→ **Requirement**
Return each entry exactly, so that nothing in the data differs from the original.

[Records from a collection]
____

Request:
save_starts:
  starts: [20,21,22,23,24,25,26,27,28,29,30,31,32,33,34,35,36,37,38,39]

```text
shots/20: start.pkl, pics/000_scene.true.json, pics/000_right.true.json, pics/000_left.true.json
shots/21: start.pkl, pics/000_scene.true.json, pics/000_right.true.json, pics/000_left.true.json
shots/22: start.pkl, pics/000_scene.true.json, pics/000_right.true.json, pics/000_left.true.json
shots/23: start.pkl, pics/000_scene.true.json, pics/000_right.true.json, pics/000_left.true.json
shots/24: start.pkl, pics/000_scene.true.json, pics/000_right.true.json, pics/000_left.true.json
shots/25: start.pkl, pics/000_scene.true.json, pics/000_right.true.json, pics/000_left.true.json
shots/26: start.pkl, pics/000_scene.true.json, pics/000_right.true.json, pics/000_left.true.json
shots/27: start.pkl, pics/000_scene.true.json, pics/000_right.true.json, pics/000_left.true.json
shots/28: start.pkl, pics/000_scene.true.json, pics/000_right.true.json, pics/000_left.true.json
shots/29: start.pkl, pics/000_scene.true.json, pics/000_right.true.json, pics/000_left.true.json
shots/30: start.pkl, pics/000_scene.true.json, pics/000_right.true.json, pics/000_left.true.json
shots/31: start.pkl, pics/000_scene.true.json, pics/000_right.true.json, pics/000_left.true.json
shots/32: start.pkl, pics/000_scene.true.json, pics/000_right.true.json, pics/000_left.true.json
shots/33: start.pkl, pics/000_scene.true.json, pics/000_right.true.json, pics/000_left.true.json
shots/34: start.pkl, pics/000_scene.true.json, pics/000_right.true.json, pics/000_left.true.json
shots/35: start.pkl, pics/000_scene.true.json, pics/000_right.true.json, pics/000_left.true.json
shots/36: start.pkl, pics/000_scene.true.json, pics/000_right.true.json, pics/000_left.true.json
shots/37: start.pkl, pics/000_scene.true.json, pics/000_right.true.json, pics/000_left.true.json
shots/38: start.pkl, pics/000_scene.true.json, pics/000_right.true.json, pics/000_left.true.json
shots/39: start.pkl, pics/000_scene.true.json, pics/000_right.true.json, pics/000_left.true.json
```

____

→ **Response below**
Request:
save_starts:
  starts: [20,21,22,23,24,25,26,27,28,29,30,31,32,33,34,35,36,37,38,39]

```text
shots/20: start.pkl, pics/000_scene.true.json, pics/000_right.true.json, pics/000_left.true.json
shots/21: start.pkl, pics/000_scene.true.json, pics/000_right.true.json, pics/000_left.true.json
shots/22: start.pkl, pics/000_scene.true.json, pics/000_right.true.json, pics/000_left.true.json
shots/23: start.pkl, pics/000_scene.true.json, pics/000_right.true.json, pics/000_left.true.json
shots/24: start.pkl, pics/000_scene.true.json, pics/000_right.true.json, pics/000_left.true.json
shots/25: start.pkl, pics/000_scene.true.json, pics/000_right.true.json, pics/000_left.true.json
shots/26: start.pkl, pics/000_scene.true.json, pics/000_right.true.json, pics/000_left.true.json
shots/27: start.pkl, pics/000_scene.true.json, pics/000_right.true.json, pics/000_left.true.json
shots/28: start.pkl, pics/000_scene.true.json, pics/000_right.true.json, pics/000_left.true.json
shots/29: start.pkl, pics/000_scene.true.json, pics/000_right.true.json, pics/000_left.true.json
shots/30: start.pkl, pics/000_scene.true.json, pics/000_right.true.json, pics/000_left.true.json
shots/31: start.pkl, pics/000_scene.true.json, pics/000_right.true.json, pics/000_left.true.json
shots/32: start.pkl, pics/000_scene.true.json, pics/000_right.true.json, pics/000_left.true.json
shots/33: start.pkl, pics/000_scene.true.json, pics/000_right.true.json, pics/000_left.true.json
shots/34: start.pkl, pics/000_scene.true.json, pics/000_right.true.json, pics/000_left.true.json
shots/35: start.pkl, pics/000_scene.true.json, pics/000_right.true.json, pics/000_left.true.json
shots/36: start.pkl, pics/000_scene.true.json, pics/000_right.true.json, pics/000_left.true.json
shots/37: start.pkl, pics/000_scene.true.json, pics/000_right.true.json, pics/000_left.true.json
shots/38: start.pkl, pics/000_scene.true.json, pics/000_right.true.json, pics/000_left.true.json
shots/39: start.pkl, pics/000_scene.true.json, pics/000_right.true.json, pics/000_left.true.json
```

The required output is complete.